1. Ensayo sobre una angustia creciente
Por Jorge Fernández Díaz
Director de ADNcultura
Sábado 18 de julio de 2009 | Publicado en edición impresa
Sabemos que los libros salvan. Que con ellos se puede amueblar el mundo, adquirir lucidez, desarrollar la
imaginación, estimular nuestro conocimiento y nuestra creatividad, y armar el disco rígido de la inteligencia.
También sabemos que son fuente infinita de placer. No estamos seguros, sin embargo, de que esta defensa un
poco obvia de la palabra escrita no sea ya un anacronismo y que la civilización humana no esté avanzando de
una manera irreversible hacia la cultura audiovisual.
Las nuevas generaciones ya no necesitan vivir la emoción de una batalla narrada por Conrad, Salgari o
Fenimore Cooper. Les basta con entrar en la virtualidad que les propone un videojuego para sentir lo que
nosotros sentíamos. ¿O sienten otra cosa? Tampoco parece hacerles falta viajar por mundos exóticos de la
mano de Verne, Kipling, Welles o Kapuscinski. Pueden encontrar al azar, y ver simultáneamente History
Channel y Discovery Channel, Animal Planet y National Geographic en el cable y viajar con los sentidos por
esos mundos pasados, actuales y futuros. Nosotros buceábamos en la colección Robin Hood, estos chicos
bucean en YouTube y en Google.
La cultura de la imagen es facilista. La lectura, en comparación, exige un esfuerzo. Y esta brecha generacional
que se ha abierto entre nosotros y ellos es abismal, inédita, y nos enfrenta con varias paradojas. Queremos
imponerles a nuestros hijos un placer que además los preparará para progresar y encarar la vida. Pero para
nuestros hijos ese "placer" no resulta tan placentero: es una propuesta lenta en un mundo rápido. Una carreta
contra un avión supersónico. Y eso vulnera entonces el mismísimo propósito que tiene para nosotros la lectura:
el disfrute. Nuestros hijos ya no disfrutan tanto, aunque leen obedeciendo muchas veces el mandato parental o
social. "Si no leen, serán perdedores", parece susurrarles la escuela y la familia. Y entonces leen por obligación,
que es el camino más seguro para terminar aborreciendo visceralmente la lectura.
En el medio, hay niños y adolescentes que hacen convivir perfectamente la televisión, el cine, la web y la
PlayStation con las novelas y los cuentos.
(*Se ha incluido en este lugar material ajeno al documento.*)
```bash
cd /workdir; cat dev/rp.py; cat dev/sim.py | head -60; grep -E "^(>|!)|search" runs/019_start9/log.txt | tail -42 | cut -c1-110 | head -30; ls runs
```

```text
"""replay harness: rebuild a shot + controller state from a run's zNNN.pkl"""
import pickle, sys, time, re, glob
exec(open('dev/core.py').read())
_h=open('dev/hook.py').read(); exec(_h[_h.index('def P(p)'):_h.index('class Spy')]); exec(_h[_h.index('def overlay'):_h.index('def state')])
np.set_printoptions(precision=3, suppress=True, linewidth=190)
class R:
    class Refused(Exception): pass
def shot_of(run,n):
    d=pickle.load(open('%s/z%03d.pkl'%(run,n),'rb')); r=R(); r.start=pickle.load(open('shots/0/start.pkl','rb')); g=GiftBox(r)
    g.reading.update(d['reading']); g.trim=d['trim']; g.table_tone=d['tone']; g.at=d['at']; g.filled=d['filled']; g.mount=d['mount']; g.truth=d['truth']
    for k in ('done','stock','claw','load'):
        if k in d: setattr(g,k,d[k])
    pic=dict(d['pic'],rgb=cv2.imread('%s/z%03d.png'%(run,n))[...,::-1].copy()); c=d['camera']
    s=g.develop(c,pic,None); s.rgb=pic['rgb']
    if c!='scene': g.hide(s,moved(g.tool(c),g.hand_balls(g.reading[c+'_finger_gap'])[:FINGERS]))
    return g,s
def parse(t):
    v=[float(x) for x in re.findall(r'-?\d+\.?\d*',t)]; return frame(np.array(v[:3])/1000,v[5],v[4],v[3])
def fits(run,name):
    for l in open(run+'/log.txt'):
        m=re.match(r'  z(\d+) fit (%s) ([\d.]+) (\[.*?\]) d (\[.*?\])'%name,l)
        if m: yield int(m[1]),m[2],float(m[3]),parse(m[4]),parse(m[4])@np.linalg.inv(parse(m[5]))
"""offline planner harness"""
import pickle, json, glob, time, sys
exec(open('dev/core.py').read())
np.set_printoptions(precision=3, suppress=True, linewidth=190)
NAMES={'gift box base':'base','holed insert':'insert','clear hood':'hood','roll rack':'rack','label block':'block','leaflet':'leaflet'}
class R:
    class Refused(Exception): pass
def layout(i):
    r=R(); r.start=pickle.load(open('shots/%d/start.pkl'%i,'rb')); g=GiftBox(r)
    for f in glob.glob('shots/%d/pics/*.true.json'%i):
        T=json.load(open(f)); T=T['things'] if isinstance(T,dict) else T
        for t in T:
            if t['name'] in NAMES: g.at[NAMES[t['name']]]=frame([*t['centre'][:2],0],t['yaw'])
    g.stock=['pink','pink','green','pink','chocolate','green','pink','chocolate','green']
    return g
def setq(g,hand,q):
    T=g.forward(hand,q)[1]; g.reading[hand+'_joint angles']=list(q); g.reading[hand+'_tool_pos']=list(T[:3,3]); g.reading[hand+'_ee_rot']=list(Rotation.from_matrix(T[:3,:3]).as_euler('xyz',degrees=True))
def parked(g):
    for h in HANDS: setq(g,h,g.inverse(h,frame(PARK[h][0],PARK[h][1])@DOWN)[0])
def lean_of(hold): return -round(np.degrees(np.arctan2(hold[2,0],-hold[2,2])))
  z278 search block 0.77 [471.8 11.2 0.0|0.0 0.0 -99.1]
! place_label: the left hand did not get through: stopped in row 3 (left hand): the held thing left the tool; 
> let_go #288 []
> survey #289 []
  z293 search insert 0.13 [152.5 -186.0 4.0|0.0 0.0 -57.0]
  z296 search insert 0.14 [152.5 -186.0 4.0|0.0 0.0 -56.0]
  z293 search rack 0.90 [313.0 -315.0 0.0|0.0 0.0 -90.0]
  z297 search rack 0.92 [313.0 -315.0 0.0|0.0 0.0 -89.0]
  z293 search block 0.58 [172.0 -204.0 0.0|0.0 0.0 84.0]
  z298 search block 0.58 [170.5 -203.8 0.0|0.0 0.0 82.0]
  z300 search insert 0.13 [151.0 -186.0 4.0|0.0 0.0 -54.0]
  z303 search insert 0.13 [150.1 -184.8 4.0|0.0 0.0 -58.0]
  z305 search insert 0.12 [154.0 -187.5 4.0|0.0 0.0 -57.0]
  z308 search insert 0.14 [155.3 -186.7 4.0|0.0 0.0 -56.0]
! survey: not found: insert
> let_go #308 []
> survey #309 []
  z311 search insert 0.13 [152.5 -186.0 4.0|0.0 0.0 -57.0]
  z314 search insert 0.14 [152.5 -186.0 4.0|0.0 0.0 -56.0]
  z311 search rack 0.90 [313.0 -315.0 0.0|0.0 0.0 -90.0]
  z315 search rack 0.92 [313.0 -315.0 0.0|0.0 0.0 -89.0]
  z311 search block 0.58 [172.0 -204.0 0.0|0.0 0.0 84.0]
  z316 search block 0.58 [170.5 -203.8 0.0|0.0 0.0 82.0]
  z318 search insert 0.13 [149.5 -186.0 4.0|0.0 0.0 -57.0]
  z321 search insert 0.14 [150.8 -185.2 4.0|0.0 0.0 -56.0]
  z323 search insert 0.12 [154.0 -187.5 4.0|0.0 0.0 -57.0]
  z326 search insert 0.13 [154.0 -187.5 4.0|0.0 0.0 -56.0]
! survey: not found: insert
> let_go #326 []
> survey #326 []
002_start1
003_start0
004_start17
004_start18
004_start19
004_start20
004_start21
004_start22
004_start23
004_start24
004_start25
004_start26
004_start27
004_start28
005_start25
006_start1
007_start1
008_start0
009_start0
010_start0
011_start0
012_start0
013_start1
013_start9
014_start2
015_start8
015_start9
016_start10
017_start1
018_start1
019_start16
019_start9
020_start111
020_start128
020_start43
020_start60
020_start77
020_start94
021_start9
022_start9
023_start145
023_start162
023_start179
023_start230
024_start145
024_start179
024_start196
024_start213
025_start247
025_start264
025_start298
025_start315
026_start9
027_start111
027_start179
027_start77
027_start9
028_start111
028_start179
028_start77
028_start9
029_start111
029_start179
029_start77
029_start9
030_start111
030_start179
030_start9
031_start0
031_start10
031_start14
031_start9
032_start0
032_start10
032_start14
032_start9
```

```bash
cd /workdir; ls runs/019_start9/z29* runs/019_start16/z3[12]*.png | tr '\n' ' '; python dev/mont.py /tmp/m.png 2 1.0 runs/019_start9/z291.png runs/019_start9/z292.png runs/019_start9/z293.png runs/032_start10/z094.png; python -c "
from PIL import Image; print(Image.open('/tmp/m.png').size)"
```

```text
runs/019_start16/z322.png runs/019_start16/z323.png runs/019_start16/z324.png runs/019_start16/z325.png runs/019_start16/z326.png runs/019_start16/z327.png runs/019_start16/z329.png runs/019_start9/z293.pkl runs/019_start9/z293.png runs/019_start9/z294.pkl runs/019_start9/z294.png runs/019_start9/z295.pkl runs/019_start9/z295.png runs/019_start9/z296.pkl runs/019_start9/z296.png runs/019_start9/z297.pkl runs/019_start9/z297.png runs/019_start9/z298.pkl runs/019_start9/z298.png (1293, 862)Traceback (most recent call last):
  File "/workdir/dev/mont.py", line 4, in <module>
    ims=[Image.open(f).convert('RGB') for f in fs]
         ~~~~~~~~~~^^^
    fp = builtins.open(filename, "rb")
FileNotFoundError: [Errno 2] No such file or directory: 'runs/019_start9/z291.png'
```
Cada vez que veo un adolescente leyendo un libro en el tren, siento
una extraña dicha. Si ese libro es una novela y averiguo que no se la impuso la escuela ni los dictados del
marketing, me entran ganas irrefrenables de abrazarlo y hasta pedirle un autógrafo. Confieso quizá, con este
deseo, mi anacronismo. A mí un libro me llevó a otro, y esa cadena feliz no me ha abandonado nunca. No
conozco el aburrimiento, que es un mal de época para las nuevas generaciones. Aunque muchas veces me
pregunto si dentro de treinta años no seremos mirados como dinosaurios, defensores de una lengua muerta. Tal
vez para entonces la cultura libresca sea ya un recuerdo y el prestigio de la cultura visual haya ascendido al
centro del escenario cultural.
Tendemos a creer que el libro como artefacto tendrá igualmente larga duración, y sabemos que hoy se lee en
otros soportes y de otras maneras a las que los lectores clásicos estamos acostumbrados. Es más: tal vez en
términos absolutos se esté leyendo, contradictoriamente, como nunca antes en la historia de la humanidad. Es
una época confusa, amigos. De transición. Donde no hay tiempo para casi nada, donde la industria del libro
infantojuvenil es próspera, y donde las antiguas certezas resbalan de los estantes.
Lo que describo, con marchas y contramarchas, es una angustia creciente. Y esa angustia es el fondo de la
cuestión que hoy nos ocupa: la lectura de los chicos y de los jóvenes.
Graciela Melgarejo, una extraordinaria periodista que lee sin prejuicios, lejos de esnobismos y cerca del sentido
común, indaga esta vez la conducta de esos lectores debutantes. Y Ema Wolf, reconocida escritora de género,
la acompaña con una columna sobre el tema. Graciela, además, entrega una lista de cinco libros recomendados
para iniciar a chicos que están en el momento crucial entre ser lectores o no serlo jamás.